Lake Louise Ski Resort has plead guilty to cutting down an undetermined amount of the Whitebark pine—a tree currently protected by the Species at Risk Act. Phil Wiffen Flickr Photo.
Lake Louise is currently in some hot water for illegally cutting down 150 trees in 2013. According to the Calgary Sun, the ski area has pleaded guilty to charges they’re currently facing from both the Canada National Parks Act and the Species at Risk Act.
The thing is, these trees aren’t your everyday saplings. They’re whitebark pine—an endangered species. Whitebark is a vital resource in the Canadian wilderness, providing food and habitat for animals. In recent years the trees have come under a variety of threats, including disease, fire, and climate change.
If you happen to chop one down, be prepared to face fines up to $300,000 from the Species at Risk Act. Additionally, there is a $250,000 fine from the National Park Act. Mind you, that’s just for one tree. It’s estimated that Lake Louise cut down 38 as part of its annual summer maintenance. We’ll let you do the math on that one.
Right now the resort will be represented in a hearing to determine the exact amount of trees felled.
"The evidence will show that the managers of Lake Louise ski area were aware before the offence that whitebark pine was a species of concern and an endangered species that could not be harmed," stated Crown prosecutor Erin Eacott at the start of the hearing.
"I also anticipate that the evidence will show that the work that was done on Ptarmigan Ridge was on a to-do list for Lake Louise ski area's trail crew for several months before the cutting occurred, and there was lack of oversight by Lake Louise ski area's management."

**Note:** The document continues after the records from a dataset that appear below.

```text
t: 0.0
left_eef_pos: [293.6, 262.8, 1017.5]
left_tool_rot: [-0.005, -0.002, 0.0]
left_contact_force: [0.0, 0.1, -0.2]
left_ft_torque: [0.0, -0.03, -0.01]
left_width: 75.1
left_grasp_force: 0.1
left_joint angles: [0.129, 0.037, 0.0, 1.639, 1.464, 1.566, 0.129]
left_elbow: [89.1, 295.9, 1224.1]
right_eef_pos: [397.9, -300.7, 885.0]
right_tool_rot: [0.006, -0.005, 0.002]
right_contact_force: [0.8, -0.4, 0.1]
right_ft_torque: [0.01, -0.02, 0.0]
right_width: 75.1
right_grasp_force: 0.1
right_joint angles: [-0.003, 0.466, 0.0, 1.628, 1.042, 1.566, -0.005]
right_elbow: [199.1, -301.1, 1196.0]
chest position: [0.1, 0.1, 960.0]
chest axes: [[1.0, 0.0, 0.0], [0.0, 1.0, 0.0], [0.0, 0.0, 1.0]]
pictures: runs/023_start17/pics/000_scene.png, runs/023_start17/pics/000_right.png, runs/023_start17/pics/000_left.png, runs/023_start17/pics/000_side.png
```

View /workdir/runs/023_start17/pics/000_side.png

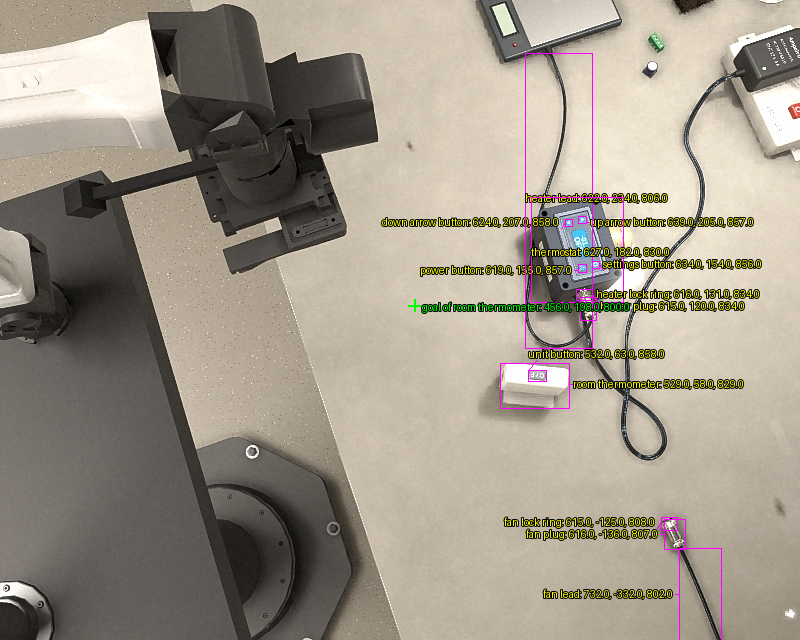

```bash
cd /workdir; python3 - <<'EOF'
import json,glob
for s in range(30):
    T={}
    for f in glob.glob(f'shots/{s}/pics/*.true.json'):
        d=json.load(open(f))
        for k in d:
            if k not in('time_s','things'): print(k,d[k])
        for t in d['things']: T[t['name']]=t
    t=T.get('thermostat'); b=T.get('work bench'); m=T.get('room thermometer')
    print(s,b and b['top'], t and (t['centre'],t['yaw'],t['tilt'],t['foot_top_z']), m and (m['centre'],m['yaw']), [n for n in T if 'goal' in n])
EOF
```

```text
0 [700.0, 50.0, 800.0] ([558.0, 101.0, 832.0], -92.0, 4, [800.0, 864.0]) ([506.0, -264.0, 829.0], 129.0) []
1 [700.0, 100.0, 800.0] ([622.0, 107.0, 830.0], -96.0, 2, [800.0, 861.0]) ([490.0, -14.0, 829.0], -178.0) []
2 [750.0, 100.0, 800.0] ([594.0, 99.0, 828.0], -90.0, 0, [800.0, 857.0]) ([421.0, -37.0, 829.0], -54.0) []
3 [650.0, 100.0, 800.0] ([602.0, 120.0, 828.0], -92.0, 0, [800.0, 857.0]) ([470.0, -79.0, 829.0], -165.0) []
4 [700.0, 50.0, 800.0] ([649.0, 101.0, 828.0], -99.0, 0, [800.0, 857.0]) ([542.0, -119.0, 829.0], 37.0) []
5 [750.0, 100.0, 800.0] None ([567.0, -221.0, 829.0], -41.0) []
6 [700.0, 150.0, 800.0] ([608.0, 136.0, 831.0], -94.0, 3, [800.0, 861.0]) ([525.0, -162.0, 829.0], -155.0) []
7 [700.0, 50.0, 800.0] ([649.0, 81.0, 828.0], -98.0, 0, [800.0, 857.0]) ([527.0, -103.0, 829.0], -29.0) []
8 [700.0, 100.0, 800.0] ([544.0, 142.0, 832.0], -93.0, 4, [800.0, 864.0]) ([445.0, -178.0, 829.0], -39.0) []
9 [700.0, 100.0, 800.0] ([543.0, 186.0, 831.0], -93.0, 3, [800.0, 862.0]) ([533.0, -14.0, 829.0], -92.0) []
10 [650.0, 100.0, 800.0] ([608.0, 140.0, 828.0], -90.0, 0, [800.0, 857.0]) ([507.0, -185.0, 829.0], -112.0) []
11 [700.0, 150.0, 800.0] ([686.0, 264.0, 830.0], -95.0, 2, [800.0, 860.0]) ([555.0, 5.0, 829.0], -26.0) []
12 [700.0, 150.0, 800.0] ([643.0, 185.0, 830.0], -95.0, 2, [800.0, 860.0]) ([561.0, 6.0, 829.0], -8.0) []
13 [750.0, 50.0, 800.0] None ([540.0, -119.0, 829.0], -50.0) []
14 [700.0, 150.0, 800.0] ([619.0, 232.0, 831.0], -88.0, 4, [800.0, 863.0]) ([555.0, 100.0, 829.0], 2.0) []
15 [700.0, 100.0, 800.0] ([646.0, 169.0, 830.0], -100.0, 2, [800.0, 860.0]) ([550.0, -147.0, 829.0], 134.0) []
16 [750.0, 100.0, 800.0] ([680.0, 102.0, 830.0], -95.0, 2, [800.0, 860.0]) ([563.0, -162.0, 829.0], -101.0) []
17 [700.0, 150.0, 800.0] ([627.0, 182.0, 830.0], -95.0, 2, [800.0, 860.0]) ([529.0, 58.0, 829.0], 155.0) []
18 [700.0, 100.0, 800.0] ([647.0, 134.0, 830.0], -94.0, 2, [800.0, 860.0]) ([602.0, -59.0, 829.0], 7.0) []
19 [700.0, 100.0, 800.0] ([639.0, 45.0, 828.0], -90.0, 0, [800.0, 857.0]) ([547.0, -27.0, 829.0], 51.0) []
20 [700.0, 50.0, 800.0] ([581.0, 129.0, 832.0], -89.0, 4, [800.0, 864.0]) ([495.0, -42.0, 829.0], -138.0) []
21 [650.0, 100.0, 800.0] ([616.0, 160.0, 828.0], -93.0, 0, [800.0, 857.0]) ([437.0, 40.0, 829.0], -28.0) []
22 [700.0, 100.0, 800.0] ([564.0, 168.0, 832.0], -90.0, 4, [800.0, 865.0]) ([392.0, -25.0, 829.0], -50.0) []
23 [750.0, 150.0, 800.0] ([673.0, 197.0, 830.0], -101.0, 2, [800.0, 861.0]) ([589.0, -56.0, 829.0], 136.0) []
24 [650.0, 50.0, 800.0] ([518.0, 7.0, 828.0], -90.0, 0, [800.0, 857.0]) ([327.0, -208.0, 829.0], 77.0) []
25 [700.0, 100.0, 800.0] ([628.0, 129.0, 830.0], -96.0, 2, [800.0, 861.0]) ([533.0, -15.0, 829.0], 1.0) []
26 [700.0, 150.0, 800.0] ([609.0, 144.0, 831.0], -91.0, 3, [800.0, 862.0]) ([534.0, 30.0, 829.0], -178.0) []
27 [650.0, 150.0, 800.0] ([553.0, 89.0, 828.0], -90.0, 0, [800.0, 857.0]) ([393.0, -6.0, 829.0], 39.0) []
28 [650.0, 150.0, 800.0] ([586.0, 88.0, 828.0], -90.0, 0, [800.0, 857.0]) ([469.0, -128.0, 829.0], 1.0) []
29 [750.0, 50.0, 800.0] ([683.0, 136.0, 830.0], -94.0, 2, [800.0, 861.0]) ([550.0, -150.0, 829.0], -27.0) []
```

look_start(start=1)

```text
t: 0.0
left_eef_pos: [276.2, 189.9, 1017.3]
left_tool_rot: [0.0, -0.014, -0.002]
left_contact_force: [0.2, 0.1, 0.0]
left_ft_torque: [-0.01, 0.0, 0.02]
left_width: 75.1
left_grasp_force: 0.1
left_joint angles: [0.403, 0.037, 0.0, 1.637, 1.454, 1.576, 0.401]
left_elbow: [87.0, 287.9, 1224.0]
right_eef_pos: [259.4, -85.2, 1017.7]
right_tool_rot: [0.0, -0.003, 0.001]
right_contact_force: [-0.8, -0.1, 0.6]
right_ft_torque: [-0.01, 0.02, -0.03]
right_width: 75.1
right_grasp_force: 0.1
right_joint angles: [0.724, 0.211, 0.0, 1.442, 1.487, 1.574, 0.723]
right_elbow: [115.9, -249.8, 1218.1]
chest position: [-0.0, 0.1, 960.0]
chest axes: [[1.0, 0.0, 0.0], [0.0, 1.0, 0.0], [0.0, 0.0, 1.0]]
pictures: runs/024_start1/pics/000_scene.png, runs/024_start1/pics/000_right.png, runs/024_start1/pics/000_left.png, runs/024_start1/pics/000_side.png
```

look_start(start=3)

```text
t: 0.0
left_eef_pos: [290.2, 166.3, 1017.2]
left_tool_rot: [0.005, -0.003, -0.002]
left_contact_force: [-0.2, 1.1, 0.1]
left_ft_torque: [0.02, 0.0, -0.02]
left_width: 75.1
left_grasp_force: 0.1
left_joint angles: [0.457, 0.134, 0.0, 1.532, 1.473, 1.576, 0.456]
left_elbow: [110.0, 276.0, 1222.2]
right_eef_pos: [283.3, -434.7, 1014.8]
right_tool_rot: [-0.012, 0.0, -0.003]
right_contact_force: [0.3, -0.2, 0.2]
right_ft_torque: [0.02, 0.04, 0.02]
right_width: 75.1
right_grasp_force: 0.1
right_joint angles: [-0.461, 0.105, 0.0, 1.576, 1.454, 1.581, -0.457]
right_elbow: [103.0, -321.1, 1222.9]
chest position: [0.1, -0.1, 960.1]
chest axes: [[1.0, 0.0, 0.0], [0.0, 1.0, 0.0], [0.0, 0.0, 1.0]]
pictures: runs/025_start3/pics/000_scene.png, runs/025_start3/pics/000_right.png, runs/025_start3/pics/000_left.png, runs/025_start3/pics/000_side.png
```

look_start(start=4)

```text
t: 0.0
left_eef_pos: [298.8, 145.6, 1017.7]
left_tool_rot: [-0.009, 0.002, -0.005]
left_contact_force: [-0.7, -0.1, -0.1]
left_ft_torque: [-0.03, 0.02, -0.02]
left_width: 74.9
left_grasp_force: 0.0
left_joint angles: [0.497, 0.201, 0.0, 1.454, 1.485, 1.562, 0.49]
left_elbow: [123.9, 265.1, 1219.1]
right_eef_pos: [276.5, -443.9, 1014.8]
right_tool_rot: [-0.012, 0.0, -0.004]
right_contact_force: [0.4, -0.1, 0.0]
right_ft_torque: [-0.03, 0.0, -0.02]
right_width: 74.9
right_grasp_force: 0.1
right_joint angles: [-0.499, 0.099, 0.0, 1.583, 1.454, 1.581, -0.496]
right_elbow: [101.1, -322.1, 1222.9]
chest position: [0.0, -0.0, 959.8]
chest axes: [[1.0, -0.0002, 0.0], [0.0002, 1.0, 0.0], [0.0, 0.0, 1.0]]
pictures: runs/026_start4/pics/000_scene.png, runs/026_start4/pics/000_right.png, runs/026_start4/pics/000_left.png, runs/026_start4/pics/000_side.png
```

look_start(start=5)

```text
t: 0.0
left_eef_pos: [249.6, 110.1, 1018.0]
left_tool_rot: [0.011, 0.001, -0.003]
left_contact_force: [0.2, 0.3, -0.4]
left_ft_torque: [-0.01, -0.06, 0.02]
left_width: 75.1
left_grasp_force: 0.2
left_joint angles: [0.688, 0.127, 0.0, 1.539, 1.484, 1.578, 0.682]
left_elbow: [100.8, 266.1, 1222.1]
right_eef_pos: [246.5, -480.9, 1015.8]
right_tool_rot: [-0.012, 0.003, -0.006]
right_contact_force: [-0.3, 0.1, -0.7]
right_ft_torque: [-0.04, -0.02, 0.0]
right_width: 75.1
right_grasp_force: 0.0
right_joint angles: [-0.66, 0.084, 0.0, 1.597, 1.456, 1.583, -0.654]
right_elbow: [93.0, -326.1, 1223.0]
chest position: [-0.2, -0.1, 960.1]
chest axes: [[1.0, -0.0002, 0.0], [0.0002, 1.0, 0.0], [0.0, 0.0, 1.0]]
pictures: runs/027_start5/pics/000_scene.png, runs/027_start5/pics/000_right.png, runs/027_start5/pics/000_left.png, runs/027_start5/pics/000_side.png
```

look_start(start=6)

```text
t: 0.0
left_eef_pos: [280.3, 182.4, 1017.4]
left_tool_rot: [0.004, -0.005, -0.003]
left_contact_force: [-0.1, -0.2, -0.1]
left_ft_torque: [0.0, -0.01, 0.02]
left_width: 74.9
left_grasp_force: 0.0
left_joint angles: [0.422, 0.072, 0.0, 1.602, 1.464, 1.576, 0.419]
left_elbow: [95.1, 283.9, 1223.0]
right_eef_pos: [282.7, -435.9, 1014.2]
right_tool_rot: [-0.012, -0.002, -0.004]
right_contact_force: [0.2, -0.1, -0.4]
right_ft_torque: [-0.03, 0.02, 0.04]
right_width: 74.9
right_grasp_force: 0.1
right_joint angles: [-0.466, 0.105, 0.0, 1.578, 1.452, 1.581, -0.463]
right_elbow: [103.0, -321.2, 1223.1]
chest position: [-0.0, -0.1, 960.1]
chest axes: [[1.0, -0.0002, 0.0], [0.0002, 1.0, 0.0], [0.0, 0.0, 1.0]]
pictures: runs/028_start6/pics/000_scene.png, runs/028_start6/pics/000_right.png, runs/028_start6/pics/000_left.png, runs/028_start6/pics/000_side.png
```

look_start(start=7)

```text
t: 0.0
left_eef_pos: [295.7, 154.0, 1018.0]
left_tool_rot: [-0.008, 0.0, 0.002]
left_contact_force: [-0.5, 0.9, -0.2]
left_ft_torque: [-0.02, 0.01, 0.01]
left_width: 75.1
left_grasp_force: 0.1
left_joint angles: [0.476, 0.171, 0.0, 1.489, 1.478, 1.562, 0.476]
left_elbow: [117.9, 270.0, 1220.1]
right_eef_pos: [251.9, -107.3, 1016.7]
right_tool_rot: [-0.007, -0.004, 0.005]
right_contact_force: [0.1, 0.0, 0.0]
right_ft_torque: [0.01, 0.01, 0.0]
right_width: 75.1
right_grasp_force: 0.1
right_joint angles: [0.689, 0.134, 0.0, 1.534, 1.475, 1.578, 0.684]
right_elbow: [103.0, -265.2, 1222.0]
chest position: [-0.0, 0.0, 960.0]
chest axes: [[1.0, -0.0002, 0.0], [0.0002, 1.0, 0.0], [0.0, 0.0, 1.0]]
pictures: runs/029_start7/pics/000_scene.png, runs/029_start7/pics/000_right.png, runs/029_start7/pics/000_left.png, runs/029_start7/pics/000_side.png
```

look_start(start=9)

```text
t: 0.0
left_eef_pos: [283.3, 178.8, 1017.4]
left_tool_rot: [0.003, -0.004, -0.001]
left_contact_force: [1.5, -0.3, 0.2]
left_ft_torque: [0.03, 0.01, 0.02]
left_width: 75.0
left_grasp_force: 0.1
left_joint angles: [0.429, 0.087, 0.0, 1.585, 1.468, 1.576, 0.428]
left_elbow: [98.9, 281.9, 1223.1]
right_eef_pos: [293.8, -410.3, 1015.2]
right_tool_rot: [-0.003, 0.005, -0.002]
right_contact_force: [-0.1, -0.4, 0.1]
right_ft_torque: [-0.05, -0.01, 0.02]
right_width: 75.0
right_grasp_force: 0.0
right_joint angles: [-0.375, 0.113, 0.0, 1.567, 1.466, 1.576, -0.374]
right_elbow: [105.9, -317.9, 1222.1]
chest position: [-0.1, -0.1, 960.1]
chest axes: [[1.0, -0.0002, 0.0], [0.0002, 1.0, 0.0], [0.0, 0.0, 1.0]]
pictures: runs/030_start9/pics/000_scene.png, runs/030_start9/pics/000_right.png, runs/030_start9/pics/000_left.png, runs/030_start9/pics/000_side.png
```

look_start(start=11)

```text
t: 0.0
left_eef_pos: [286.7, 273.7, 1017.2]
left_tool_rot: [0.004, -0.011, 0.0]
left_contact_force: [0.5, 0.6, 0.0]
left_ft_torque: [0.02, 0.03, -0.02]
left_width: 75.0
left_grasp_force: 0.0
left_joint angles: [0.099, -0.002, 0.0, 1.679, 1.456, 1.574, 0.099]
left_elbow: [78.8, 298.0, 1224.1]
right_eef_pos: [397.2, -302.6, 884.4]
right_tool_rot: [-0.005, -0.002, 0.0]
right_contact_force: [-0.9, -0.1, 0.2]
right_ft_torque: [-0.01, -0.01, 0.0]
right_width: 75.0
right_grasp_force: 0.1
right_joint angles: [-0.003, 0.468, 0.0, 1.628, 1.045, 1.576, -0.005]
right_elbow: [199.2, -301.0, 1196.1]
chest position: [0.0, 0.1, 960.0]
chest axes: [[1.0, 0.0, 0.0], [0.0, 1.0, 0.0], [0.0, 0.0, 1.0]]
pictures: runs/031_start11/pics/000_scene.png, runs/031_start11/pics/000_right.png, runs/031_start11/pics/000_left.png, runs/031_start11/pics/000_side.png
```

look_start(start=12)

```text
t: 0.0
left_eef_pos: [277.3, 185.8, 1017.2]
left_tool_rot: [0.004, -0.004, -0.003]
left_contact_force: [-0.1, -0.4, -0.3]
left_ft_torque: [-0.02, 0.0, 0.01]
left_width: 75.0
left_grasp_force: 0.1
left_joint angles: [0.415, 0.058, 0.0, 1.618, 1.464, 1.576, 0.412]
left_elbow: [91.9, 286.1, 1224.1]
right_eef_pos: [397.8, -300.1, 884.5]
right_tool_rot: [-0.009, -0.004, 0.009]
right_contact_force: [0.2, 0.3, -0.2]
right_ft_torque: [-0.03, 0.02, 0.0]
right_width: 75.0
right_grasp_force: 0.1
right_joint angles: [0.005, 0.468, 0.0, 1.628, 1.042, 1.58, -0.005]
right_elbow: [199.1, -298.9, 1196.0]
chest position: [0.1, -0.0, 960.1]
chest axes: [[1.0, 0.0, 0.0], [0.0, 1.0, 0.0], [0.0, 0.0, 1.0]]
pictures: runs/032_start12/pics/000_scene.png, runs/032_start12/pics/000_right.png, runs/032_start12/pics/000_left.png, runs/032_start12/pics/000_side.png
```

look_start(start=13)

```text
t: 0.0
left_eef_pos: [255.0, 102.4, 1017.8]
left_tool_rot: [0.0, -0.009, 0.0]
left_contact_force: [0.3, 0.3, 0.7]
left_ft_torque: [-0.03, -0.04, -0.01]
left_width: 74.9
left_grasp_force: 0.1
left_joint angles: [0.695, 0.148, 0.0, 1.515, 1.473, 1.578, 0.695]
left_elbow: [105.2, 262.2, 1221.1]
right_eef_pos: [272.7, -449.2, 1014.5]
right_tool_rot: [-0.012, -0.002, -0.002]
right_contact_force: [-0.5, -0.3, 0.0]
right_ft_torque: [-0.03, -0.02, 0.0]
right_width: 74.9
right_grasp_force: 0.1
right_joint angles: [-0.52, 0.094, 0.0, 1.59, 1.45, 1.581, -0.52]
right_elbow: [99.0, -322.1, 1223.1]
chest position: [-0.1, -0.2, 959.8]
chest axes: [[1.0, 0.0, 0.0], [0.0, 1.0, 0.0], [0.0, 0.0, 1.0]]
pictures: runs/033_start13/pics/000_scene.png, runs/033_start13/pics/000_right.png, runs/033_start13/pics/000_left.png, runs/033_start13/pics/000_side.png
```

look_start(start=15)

The site was first investigated in September 2014 by Park warden Paul Friesenwho is now supervises Banff, Yoho, and Kootenay national parks. He found a swath of stumps about 300 meters long.
Through DNA analysis and visual diagnosis, his team has been able to confirm multiple species that were cut down at the site.
"There was whitebark pine, which was of course the most concerning to us, but in addition to that there were larch trees, fir trees. There was spruce trees cut down," he explained to CBC.
While the exact number of trees has yet to be determined, the lack of oversight will certainly cost the resort a hefty charge.